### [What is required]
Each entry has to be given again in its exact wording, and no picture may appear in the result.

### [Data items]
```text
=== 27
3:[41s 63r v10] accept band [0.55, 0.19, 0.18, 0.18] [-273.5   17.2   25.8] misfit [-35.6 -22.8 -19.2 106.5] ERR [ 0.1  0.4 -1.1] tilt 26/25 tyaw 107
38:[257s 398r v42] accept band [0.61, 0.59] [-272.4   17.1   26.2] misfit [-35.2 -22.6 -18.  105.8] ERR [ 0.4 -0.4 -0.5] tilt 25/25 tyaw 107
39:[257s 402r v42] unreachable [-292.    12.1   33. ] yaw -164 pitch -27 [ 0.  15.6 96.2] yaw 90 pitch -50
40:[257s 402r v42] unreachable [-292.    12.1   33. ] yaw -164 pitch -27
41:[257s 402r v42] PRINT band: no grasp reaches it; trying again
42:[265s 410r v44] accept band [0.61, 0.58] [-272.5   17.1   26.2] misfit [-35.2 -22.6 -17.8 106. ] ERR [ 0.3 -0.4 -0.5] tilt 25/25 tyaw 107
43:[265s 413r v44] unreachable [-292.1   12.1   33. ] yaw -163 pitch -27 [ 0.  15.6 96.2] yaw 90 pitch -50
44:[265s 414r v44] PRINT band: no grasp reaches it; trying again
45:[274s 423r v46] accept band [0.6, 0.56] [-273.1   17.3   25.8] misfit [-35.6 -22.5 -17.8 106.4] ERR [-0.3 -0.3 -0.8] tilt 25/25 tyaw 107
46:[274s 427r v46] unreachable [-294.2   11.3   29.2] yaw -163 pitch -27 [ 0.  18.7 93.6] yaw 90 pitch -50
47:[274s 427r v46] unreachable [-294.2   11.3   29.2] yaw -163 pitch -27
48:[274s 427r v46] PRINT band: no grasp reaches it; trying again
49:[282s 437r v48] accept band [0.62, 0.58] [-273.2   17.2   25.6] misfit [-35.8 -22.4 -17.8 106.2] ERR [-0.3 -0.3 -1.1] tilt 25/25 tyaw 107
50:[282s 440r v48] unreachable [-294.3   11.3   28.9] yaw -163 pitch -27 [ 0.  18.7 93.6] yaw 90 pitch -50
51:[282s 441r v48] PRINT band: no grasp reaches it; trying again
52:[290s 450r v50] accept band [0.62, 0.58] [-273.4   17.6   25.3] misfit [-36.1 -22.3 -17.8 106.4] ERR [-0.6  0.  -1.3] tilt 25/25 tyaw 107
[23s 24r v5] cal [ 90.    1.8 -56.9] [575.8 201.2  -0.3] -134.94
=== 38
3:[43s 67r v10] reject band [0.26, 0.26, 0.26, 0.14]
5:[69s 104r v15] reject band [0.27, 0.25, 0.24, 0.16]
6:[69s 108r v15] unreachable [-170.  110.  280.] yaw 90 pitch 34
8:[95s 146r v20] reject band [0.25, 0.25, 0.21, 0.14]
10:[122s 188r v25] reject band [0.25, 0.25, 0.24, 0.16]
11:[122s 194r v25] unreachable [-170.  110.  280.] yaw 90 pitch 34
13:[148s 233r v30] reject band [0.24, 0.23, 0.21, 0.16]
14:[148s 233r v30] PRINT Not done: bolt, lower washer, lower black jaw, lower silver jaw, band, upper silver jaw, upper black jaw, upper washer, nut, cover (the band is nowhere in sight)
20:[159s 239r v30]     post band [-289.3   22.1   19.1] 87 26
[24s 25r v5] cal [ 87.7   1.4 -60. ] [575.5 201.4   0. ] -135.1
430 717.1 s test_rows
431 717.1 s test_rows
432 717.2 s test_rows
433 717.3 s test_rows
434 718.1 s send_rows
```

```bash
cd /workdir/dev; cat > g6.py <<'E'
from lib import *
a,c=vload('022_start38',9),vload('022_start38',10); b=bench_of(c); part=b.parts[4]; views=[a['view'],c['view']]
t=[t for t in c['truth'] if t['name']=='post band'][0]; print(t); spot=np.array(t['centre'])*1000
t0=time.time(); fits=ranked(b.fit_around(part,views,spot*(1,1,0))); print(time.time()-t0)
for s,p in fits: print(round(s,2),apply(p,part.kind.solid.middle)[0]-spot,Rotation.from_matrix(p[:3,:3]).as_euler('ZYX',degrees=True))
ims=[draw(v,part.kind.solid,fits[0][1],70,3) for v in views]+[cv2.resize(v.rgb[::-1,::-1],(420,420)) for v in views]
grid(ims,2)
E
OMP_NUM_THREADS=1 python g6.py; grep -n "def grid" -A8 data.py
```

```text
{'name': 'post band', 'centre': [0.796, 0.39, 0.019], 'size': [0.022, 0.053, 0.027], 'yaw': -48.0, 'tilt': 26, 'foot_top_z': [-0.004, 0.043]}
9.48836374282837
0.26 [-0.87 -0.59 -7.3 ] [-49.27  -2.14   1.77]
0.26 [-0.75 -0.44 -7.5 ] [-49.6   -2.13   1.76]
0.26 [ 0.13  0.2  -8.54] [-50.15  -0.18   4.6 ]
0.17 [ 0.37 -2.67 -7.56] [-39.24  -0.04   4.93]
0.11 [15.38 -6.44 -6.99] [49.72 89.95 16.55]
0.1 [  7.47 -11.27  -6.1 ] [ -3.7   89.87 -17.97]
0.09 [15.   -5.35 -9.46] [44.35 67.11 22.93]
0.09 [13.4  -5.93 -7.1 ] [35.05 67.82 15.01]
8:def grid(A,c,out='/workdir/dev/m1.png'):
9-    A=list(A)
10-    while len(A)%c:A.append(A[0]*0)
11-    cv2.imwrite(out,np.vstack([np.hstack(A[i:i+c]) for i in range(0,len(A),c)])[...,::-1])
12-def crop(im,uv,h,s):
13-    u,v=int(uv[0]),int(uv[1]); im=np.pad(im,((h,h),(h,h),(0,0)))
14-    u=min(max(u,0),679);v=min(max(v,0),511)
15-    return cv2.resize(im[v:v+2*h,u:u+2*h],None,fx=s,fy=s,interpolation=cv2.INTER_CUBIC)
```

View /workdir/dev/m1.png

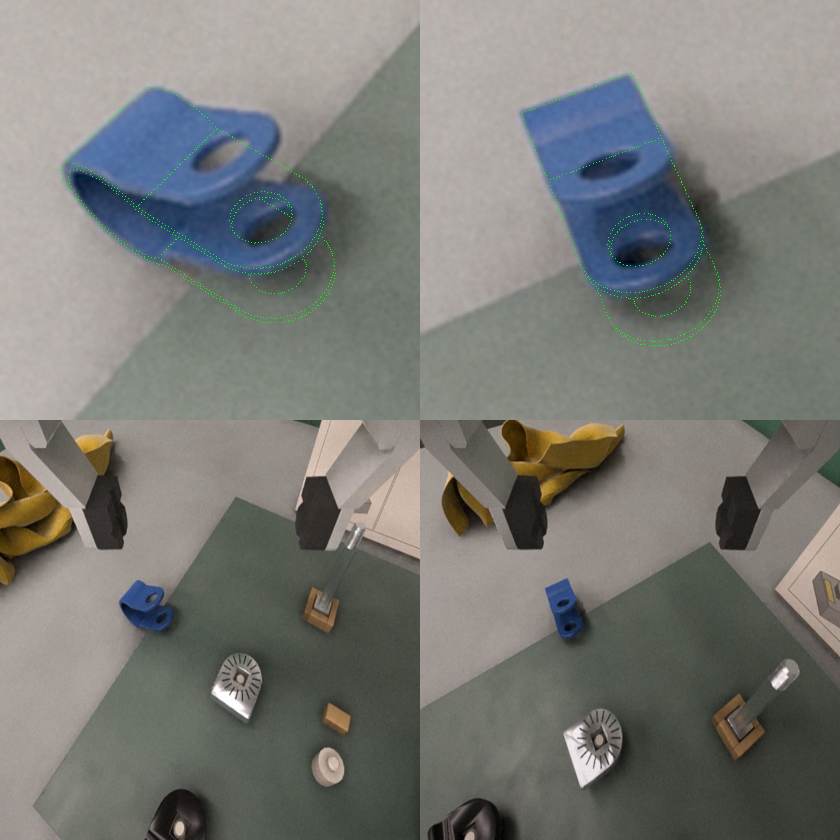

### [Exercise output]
```text
=== 27
3:[41s 63r v10] accept band [0.55, 0.19, 0.18, 0.18] [-273.5   17.2   25.8] misfit [-35.6 -22.8 -19.2 106.5] ERR [ 0.1  0.4 -1.1] tilt 26/25 tyaw 107
38:[257s 398r v42] accept band [0.61, 0.59] [-272.4   17.1   26.2] misfit [-35.2 -22.6 -18.  105.8] ERR [ 0.4 -0.4 -0.5] tilt 25/25 tyaw 107
39:[257s 402r v42] unreachable [-292.    12.1   33. ] yaw -164 pitch -27 [ 0.  15.6 96.2] yaw 90 pitch -50
40:[257s 402r v42] unreachable [-292.    12.1   33. ] yaw -164 pitch -27
41:[257s 402r v42] PRINT band: no grasp reaches it; trying again
42:[265s 410r v44] accept band [0.61, 0.58] [-272.5   17.1   26.2] misfit [-35.2 -22.6 -17.8 106. ] ERR [ 0.3 -0.4 -0.5] tilt 25/25 tyaw 107
43:[265s 413r v44] unreachable [-292.1   12.1   33. ] yaw -163 pitch -27 [ 0.  15.6 96.2] yaw 90 pitch -50
44:[265s 414r v44] PRINT band: no grasp reaches it; trying again
45:[274s 423r v46] accept band [0.6, 0.56] [-273.1   17.3   25.8] misfit [-35.6 -22.5 -17.8 106.4] ERR [-0.3 -0.3 -0.8] tilt 25/25 tyaw 107
46:[274s 427r v46] unreachable [-294.2   11.3   29.2] yaw -163 pitch -27 [ 0.  18.7 93.6] yaw 90 pitch -50
47:[274s 427r v46] unreachable [-294.2   11.3   29.2] yaw -163 pitch -27
48:[274s 427r v46] PRINT band: no grasp reaches it; trying again
49:[282s 437r v48] accept band [0.62, 0.58] [-273.2   17.2   25.6] misfit [-35.8 -22.4 -17.8 106.2] ERR [-0.3 -0.3 -1.1] tilt 25/25 tyaw 107
50:[282s 440r v48] unreachable [-294.3   11.3   28.9] yaw -163 pitch -27 [ 0.  18.7 93.6] yaw 90 pitch -50
51:[282s 441r v48] PRINT band: no grasp reaches it; trying again
52:[290s 450r v50] accept band [0.62, 0.58] [-273.4   17.6   25.3] misfit [-36.1 -22.3 -17.8 106.4] ERR [-0.6  0.  -1.3] tilt 25/25 tyaw 107
[23s 24r v5] cal [ 90.    1.8 -56.9] [575.8 201.2  -0.3] -134.94
=== 38
3:[43s 67r v10] reject band [0.26, 0.26, 0.26, 0.14]
5:[69s 104r v15] reject band [0.27, 0.25, 0.24, 0.16]
6:[69s 108r v15] unreachable [-170.  110.  280.] yaw 90 pitch 34
8:[95s 146r v20] reject band [0.25, 0.25, 0.21, 0.14]
10:[122s 188r v25] reject band [0.25, 0.25, 0.24, 0.16]
11:[122s 194r v25] unreachable [-170.  110.  280.] yaw 90 pitch 34
13:[148s 233r v30] reject band [0.24, 0.23, 0.21, 0.16]
14:[148s 233r v30] PRINT Not done: bolt, lower washer, lower black jaw, lower silver jaw, band, upper silver jaw, upper black jaw, upper washer, nut, cover (the band is nowhere in sight)
20:[159s 239r v30]     post band [-289.3   22.1   19.1] 87 26
[24s 25r v5] cal [ 87.7   1.4 -60. ] [575.5 201.4   0. ] -135.1
430 717.1 s test_rows
431 717.1 s test_rows
432 717.2 s test_rows
433 717.3 s test_rows
434 718.1 s send_rows
```

```bash
cd /workdir/dev; cat > g6.py <<'E'
from lib import *
a,c=vload('022_start38',9),vload('022_start38',10); b=bench_of(c); part=b.parts[4]; views=[a['view'],c['view']]
t=[t for t in c['truth'] if t['name']=='post band'][0]; print(t); spot=np.array(t['centre'])*1000
t0=time.time(); fits=ranked(b.fit_around(part,views,spot*(1,1,0))); print(time.time()-t0)
for s,p in fits: print(round(s,2),apply(p,part.kind.solid.middle)[0]-spot,Rotation.from_matrix(p[:3,:3]).as_euler('ZYX',degrees=True))
ims=[draw(v,part.kind.solid,fits[0][1],70,3) for v in views]+[cv2.resize(v.rgb[::-1,::-1],(420,420)) for v in views]
grid(ims,2)
E
OMP_NUM_THREADS=1 python g6.py; grep -n "def grid" -A8 data.py
```

```text
{'name': 'post band', 'centre': [0.796, 0.39, 0.019], 'size': [0.022, 0.053, 0.027], 'yaw': -48.0, 'tilt': 26, 'foot_top_z': [-0.004, 0.043]}
9.48836374282837
0.26 [-0.87 -0.59 -7.3 ] [-49.27  -2.14   1.77]
0.26 [-0.75 -0.44 -7.5 ] [-49.6   -2.13   1.76]
0.26 [ 0.13  0.2  -8.54] [-50.15  -0.18   4.6 ]
0.17 [ 0.37 -2.67 -7.56] [-39.24  -0.04   4.93]
0.11 [15.38 -6.44 -6.99] [49.72 89.95 16.55]
0.1 [  7.47 -11.27  -6.1 ] [ -3.7   89.87 -17.97]
0.09 [15.   -5.35 -9.46] [44.35 67.11 22.93]
0.09 [13.4  -5.93 -7.1 ] [35.05 67.82 15.01]
8:def grid(A,c,out='/workdir/dev/m1.png'):
9-    A=list(A)
10-    while len(A)%c:A.append(A[0]*0)
11-    cv2.imwrite(out,np.vstack([np.hstack(A[i:i+c]) for i in range(0,len(A),c)])[...,::-1])
12-def crop(im,uv,h,s):
13-    u,v=int(uv[0]),int(uv[1]); im=np.pad(im,((h,h),(h,h),(0,0)))
14-    u=min(max(u,0),679);v=min(max(v,0),511)
15-    return cv2.resize(im[v:v+2*h,u:u+2*h],None,fx=s,fy=s,interpolation=cv2.INTER_CUBIC)
```

View /workdir/dev/m1.png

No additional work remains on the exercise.